Ele cita um trabalho feito pela economista brasileira Fernanda Brollo que concluiu que as mulheres tendem a se envolver em menos casos de corrupção do que os homens. Usando metodologia semelhante à de Bruce e Cavgias, ela cruzou os resultados de eleições de 400 municípios em 2000 e 2004 com as auditorias federais nessas mesmas cidades. Brollo descobriu que os municípios governados por prefeitas apresentavam entre 29% e 35% menos chances de se envolverem em condutas corruptas do que as de seus pares homens.
Isso, no entanto, não garantiu a elas qualquer vantagem competitiva no sistema político. Durante os períodos analisados, as prefeitas receberam entre 30% e 55% menos aportes de recursos eleitorais para suas campanhas. A probabilidade de serem reeleitas ficou cerca de 20% abaixo da dos candidatos do sexo masculino.
No Brasil, um sistema de cotas foi criado em 1995 para garantir que os partidos políticos destinem um percentual de candidaturas a mulheres em eleições parlamentares proporcionais. Ou seja, não existe qualquer previsão de reserva de vagas para mulheres na disputa para o Executivo — e o funcionamento do sistema de cotas atual tem se mostrado pouco eficiente para aumentar a presença delas em cargos eletivos.
Brollo questiona se, caso as mulheres tivessem condições competitivas semelhantes às dos homens na política, ou se um sistema de cotas fosse adotado no Executivo para assegurar maior espaço político a elas, tais diferenças em relação à corrupção ou à qualidade da gestão de crise ainda se manteriam. “Sabemos que a política brasileira ainda é bastante dominada por homens.
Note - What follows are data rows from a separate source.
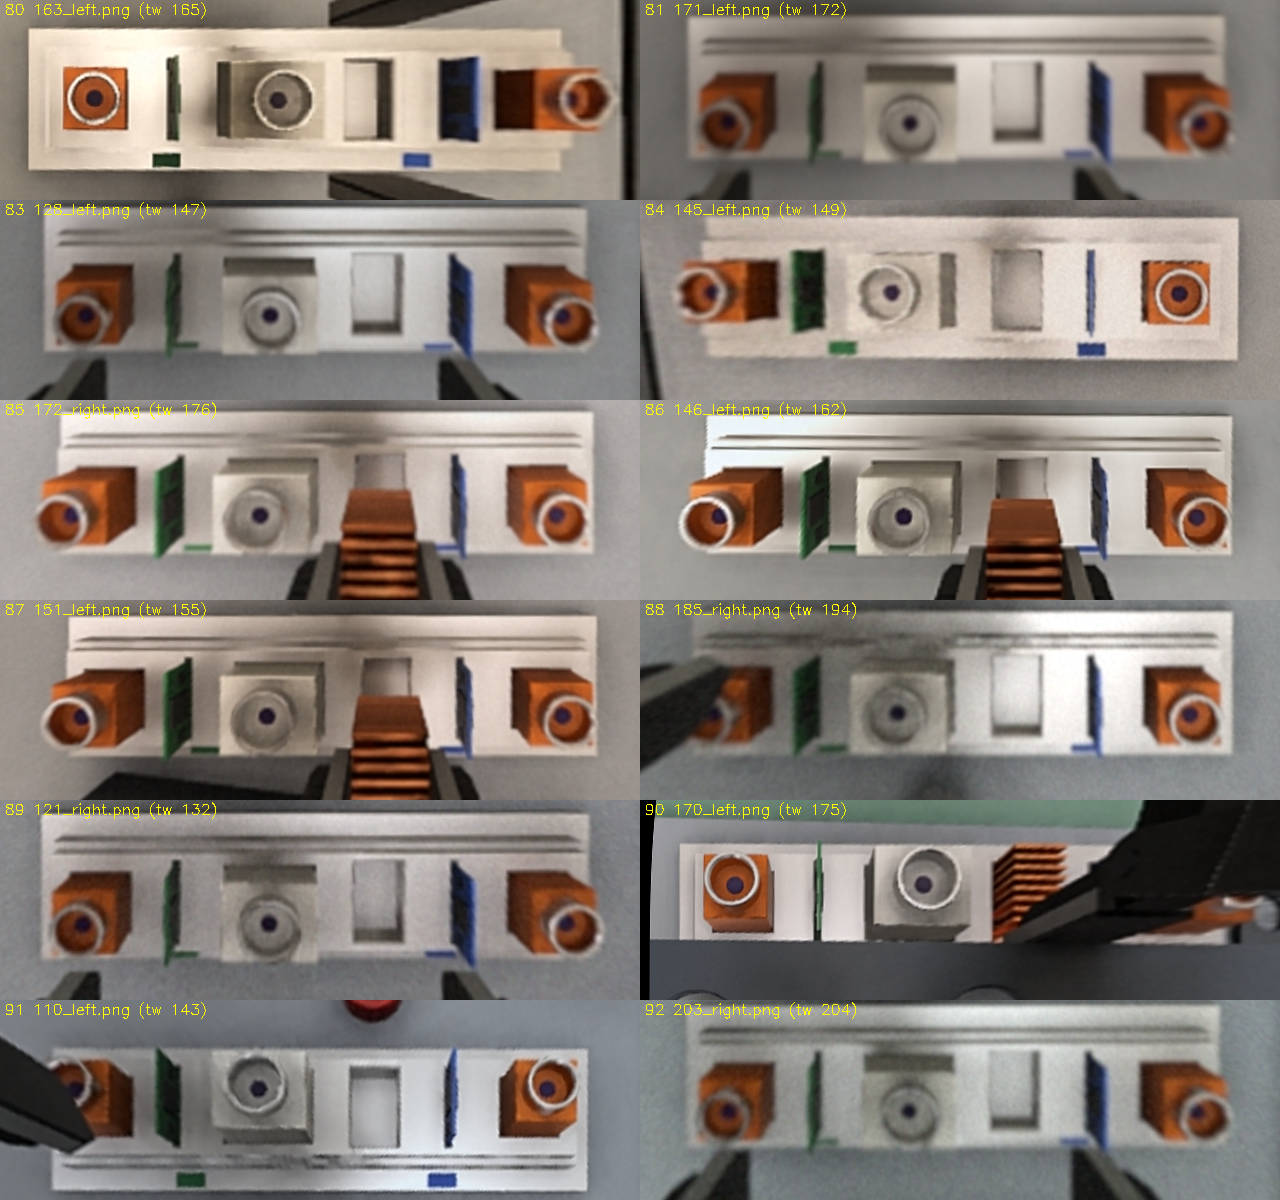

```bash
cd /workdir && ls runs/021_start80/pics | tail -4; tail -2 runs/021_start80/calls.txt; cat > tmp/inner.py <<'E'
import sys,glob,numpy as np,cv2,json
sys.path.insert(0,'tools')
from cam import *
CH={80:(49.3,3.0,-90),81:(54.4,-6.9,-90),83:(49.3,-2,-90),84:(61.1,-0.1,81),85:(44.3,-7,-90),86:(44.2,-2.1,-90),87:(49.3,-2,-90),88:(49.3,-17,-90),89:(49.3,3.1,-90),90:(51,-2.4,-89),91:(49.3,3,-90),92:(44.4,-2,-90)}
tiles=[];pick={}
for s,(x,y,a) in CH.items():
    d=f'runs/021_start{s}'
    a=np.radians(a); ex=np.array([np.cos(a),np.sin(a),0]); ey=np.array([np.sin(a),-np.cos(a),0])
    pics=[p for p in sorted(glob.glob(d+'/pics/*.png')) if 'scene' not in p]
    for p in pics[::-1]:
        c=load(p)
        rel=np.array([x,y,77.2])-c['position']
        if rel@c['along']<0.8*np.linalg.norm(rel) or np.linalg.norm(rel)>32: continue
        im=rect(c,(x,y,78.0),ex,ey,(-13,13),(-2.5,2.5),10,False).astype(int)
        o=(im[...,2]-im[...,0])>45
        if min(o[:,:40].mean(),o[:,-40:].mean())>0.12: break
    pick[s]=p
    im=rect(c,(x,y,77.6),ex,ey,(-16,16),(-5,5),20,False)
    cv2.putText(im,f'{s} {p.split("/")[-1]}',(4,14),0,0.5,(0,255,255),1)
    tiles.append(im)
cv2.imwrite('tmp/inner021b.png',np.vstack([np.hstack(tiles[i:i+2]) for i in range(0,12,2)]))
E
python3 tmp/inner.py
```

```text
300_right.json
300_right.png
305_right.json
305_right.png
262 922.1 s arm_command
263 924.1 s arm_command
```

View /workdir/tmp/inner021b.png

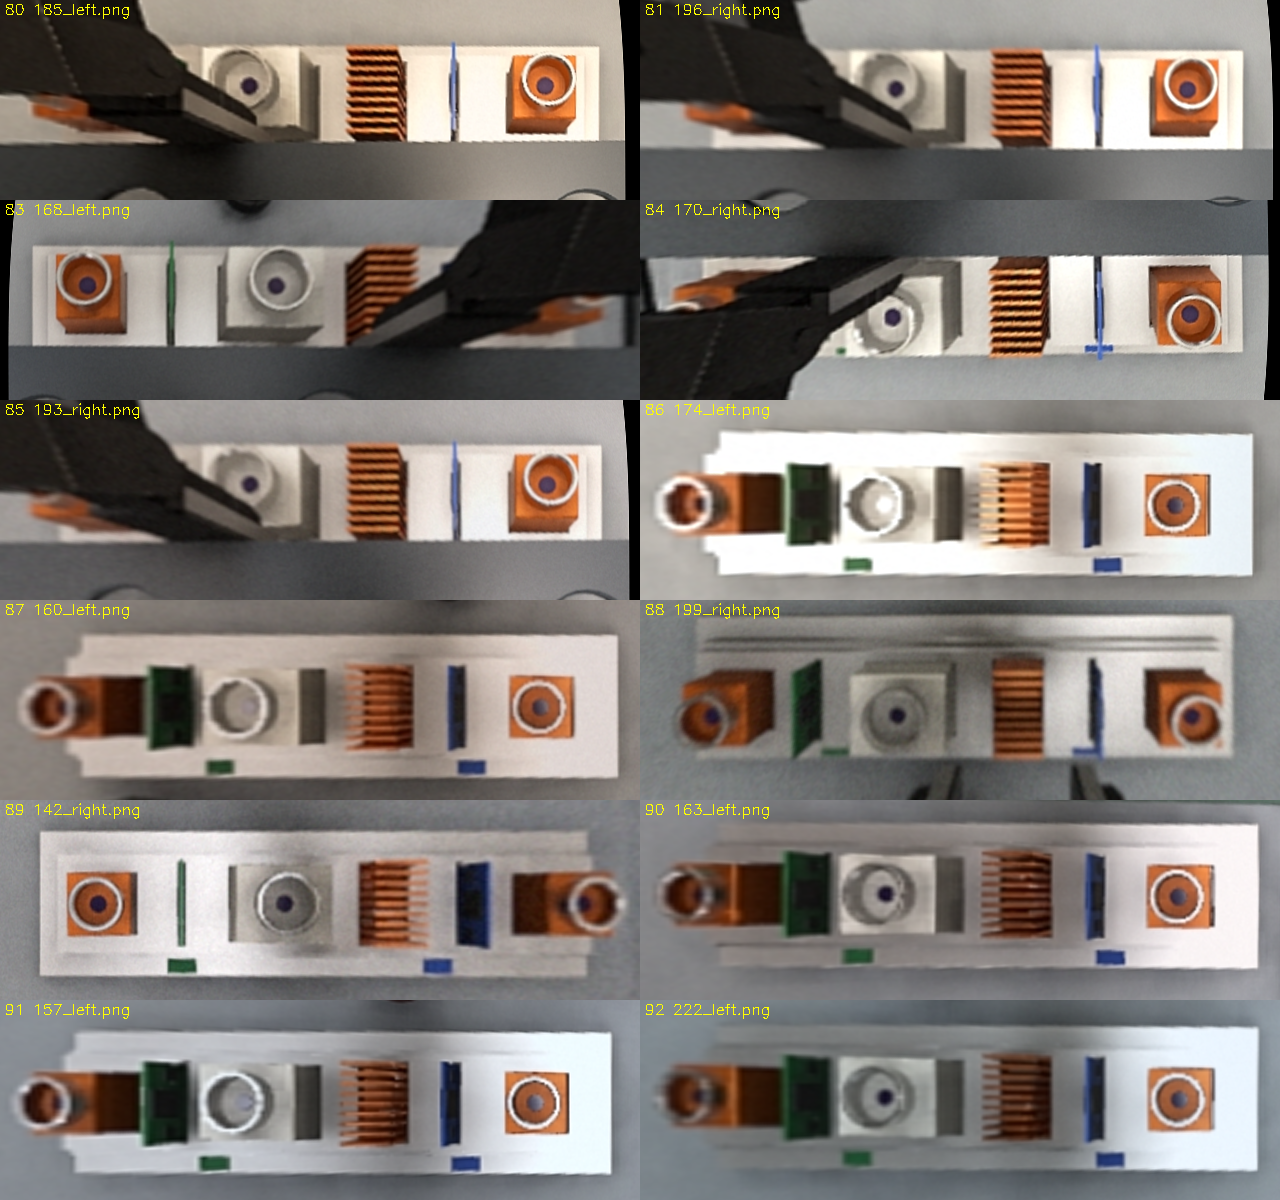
Isso pode fazer com que as exigências para se eleger uma mulher sejam mais altas do que aquelas para eleger um homem e que apenas mulheres mais qualificadas acabem ganhando as eleições (ou chegando perto de ganhar)”, diz Gagete-Miranda.
Essa é uma possibilidade que os próprios autores do trabalho dizem ser plausível. De outra forma, Bruce também coloca a questão.
“Talvez as mulheres prefeitas acabem tomando melhores decisões sob pressão porque já enfrentam mais pressão e desafios adicionais na carreira política. Mas esse é um aspecto não observável da realidade”, conclui.